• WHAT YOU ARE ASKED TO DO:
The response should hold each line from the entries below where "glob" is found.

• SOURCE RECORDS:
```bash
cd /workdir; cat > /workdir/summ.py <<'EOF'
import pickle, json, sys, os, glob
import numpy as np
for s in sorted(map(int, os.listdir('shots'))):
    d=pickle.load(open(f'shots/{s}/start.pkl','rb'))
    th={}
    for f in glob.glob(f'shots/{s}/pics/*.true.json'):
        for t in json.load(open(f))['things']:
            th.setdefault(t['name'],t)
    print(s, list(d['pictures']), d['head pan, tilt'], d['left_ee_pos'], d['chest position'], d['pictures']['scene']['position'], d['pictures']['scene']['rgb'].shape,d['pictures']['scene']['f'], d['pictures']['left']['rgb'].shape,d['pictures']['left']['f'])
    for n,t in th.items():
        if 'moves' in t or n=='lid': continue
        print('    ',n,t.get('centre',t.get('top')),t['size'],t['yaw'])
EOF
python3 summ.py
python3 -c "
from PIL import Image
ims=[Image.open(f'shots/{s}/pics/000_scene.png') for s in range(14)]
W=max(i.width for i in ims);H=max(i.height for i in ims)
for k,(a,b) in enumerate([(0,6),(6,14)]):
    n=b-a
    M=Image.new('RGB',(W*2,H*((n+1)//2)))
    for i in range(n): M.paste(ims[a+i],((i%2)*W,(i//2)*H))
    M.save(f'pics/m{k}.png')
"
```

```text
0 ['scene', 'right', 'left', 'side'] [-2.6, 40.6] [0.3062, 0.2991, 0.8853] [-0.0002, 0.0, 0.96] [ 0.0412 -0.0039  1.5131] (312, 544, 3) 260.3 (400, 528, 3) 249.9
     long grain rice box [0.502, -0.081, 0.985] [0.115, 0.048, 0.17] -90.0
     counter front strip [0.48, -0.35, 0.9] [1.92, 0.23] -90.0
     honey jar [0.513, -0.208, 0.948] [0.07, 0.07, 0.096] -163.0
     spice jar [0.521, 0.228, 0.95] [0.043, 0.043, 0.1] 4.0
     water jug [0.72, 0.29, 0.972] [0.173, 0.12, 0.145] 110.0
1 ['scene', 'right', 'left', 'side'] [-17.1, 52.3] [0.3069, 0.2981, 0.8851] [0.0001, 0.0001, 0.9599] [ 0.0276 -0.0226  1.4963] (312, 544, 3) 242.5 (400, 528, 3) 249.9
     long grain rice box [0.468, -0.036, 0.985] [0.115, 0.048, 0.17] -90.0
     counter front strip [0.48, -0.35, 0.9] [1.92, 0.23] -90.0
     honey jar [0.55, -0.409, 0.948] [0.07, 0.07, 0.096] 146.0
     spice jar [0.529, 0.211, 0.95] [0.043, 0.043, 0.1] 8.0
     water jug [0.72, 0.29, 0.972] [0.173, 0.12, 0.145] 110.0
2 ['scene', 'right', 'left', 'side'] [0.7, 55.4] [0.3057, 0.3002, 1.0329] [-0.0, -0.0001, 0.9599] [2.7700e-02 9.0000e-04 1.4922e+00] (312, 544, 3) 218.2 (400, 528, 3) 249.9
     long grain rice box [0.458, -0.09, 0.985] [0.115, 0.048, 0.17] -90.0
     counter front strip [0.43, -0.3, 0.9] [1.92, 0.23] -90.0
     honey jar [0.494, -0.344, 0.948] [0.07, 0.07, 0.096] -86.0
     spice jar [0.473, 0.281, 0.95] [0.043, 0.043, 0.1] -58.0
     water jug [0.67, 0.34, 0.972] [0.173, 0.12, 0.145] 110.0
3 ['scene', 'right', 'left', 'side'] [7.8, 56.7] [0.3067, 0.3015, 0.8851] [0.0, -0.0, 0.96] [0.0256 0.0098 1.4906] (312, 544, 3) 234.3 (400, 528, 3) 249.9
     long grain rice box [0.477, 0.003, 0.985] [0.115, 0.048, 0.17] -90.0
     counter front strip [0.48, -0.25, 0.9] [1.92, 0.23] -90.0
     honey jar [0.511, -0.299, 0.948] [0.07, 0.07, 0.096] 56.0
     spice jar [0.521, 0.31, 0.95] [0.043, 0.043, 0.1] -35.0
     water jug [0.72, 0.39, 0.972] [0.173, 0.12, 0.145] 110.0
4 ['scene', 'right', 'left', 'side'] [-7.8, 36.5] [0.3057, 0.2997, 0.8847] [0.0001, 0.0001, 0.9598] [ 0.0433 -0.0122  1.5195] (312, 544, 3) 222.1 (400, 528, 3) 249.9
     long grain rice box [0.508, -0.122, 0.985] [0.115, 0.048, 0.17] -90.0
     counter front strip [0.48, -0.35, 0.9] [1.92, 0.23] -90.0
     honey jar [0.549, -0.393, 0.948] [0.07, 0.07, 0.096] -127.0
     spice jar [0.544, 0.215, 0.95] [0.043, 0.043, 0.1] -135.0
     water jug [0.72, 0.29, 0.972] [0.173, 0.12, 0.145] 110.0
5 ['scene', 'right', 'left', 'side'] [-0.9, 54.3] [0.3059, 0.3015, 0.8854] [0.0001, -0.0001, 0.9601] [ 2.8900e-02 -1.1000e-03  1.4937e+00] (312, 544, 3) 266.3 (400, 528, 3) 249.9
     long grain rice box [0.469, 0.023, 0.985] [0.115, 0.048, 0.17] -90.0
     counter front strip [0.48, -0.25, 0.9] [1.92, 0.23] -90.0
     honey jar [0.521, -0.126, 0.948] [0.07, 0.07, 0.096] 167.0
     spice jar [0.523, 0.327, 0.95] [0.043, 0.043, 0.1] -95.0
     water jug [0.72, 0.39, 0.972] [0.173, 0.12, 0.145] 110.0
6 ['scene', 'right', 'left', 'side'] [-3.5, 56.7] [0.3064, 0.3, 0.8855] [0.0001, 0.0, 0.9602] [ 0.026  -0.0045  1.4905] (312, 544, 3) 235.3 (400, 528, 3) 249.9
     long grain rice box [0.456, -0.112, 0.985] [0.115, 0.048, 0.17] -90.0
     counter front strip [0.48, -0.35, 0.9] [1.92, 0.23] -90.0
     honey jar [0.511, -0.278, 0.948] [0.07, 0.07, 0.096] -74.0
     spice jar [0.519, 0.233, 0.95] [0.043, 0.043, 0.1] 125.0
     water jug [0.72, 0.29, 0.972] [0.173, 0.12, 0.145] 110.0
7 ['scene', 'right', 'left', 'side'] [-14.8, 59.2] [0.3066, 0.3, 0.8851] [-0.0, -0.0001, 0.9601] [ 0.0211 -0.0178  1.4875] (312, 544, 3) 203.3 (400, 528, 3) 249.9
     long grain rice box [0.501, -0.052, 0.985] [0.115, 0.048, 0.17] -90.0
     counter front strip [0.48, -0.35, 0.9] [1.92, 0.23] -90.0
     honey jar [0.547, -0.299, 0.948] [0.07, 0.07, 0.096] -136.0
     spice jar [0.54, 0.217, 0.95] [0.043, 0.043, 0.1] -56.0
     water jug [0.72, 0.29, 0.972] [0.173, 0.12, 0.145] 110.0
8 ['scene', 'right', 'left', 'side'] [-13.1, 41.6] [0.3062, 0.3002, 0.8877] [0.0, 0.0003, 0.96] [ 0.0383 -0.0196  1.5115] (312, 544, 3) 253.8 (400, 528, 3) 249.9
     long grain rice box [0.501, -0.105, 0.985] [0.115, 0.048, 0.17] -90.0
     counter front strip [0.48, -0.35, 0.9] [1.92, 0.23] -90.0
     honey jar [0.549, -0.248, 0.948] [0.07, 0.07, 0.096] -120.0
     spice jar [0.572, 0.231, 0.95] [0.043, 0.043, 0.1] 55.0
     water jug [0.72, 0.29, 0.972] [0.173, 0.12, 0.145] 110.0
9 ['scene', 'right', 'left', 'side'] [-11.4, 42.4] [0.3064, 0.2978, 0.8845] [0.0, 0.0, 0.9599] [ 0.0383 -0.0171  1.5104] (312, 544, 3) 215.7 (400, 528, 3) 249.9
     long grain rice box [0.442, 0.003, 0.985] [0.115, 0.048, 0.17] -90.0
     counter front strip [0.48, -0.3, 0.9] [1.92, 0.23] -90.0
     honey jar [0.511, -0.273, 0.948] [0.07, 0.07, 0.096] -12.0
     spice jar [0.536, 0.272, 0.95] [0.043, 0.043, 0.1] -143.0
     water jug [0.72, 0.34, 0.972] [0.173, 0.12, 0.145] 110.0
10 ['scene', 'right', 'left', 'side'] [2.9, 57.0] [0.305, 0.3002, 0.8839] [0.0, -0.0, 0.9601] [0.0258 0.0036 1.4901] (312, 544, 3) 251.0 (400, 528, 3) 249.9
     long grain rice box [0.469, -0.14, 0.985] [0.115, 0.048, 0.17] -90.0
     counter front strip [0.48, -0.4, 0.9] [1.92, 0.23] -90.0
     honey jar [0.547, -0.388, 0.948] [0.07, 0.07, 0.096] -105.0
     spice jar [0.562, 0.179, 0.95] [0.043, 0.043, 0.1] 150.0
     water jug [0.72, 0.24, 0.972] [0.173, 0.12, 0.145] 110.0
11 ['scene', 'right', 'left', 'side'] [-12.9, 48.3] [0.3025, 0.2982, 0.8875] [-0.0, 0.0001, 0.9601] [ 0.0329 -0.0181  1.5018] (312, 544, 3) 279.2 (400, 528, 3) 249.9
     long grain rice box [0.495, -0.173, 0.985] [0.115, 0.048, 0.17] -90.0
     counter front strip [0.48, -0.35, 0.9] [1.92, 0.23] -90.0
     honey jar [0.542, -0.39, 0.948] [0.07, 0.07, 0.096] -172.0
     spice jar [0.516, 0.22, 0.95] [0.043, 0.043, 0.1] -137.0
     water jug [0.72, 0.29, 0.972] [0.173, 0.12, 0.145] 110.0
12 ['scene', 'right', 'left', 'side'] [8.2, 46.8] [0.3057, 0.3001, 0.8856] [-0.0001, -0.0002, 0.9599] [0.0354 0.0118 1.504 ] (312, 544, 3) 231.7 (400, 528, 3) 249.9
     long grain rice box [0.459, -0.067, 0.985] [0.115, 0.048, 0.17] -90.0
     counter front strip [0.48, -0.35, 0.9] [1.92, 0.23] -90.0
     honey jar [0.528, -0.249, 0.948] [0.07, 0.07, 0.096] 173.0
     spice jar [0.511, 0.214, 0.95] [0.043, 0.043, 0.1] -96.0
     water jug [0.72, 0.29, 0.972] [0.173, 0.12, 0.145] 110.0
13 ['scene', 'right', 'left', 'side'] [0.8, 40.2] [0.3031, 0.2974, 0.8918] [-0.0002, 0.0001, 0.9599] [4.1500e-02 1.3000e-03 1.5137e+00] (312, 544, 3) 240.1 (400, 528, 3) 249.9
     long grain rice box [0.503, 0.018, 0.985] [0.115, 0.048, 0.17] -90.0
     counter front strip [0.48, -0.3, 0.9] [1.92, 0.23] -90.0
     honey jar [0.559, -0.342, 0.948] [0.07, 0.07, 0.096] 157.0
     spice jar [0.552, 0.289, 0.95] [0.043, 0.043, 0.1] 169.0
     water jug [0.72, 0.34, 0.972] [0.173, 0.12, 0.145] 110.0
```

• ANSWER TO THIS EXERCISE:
import pickle, json, sys, os, glob
    for f in glob.glob(f'shots/{s}/pics/*.true.json'):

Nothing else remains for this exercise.